Britain’s business leaders believe the UK is lagging behind Germany in the race to capitalise on green business opportunities.
A Carbon Trust investigation reveals that many top UK decision makers believe Germany is better prepared than Britain to take advantage of the £3.2 trillion global environmental market.
The research coincides with the launch of a new Carbon Trust ‘Green Growth’ campaign backed by business leaders, including the bosses of Kingfisher, Aviva and GE.
Carbon Trust chief executive Tom Delay said: “Green growth is the only show in town. No other sector can drive the recovery. The consequences of British business failing to grasp this opportunity are almost too horrific to consider: anaemic growth, a jobless recovery and the risk of a return to the economics of boom and bust. We cannot afford to carry on as we did before.
“Businesses need to look beyond the short-term financial reporting cycle and place some smart, early bets on the future.
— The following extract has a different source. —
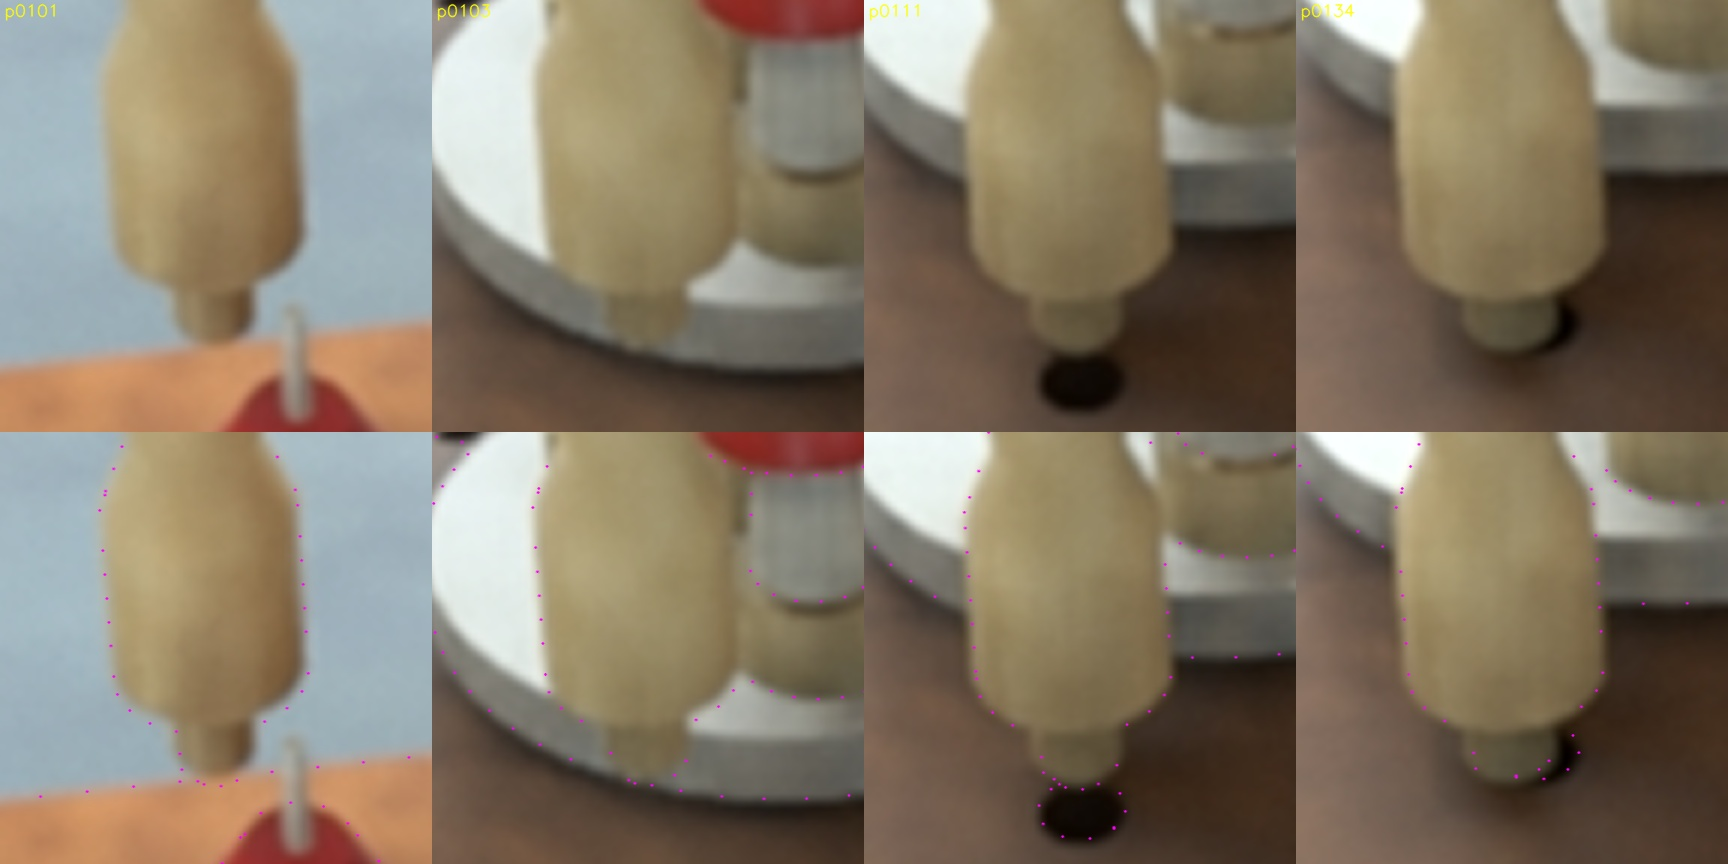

Otherwise the cost, both to the UK’s economy and to the environment will be too great to ignore.”
The Carbon Trust survey found that while 92% of bosses believe green growth represents an opportunity for their business, only a third are actually investing money in the research and development of green products and services.
Of those surveyed, the greatest numbers of bosses – 34% – believe that of all the nations, Germany is best prepared to benefit from green growth, whereas the UK is lagging far behind, with only one in eight citing the UK as the most prepared nation.
The Carbon Trust research suggests that “leadership” is vital to any company seeking to take advantage of growth in the green economy. Three in four decision makers citing this as the number one requirement.
The majority of business leaders questioned – 77% – state that the key benefit of ‘going green’ is to enhance their corporate reputation.
However, a third say that that having a “sustainable” business plan can actually increase profits.
The environmental and low carbon market is worth over £112bn a year in the UK and employs over 900,000 people. It is forecast to grow by 25% over the next four years.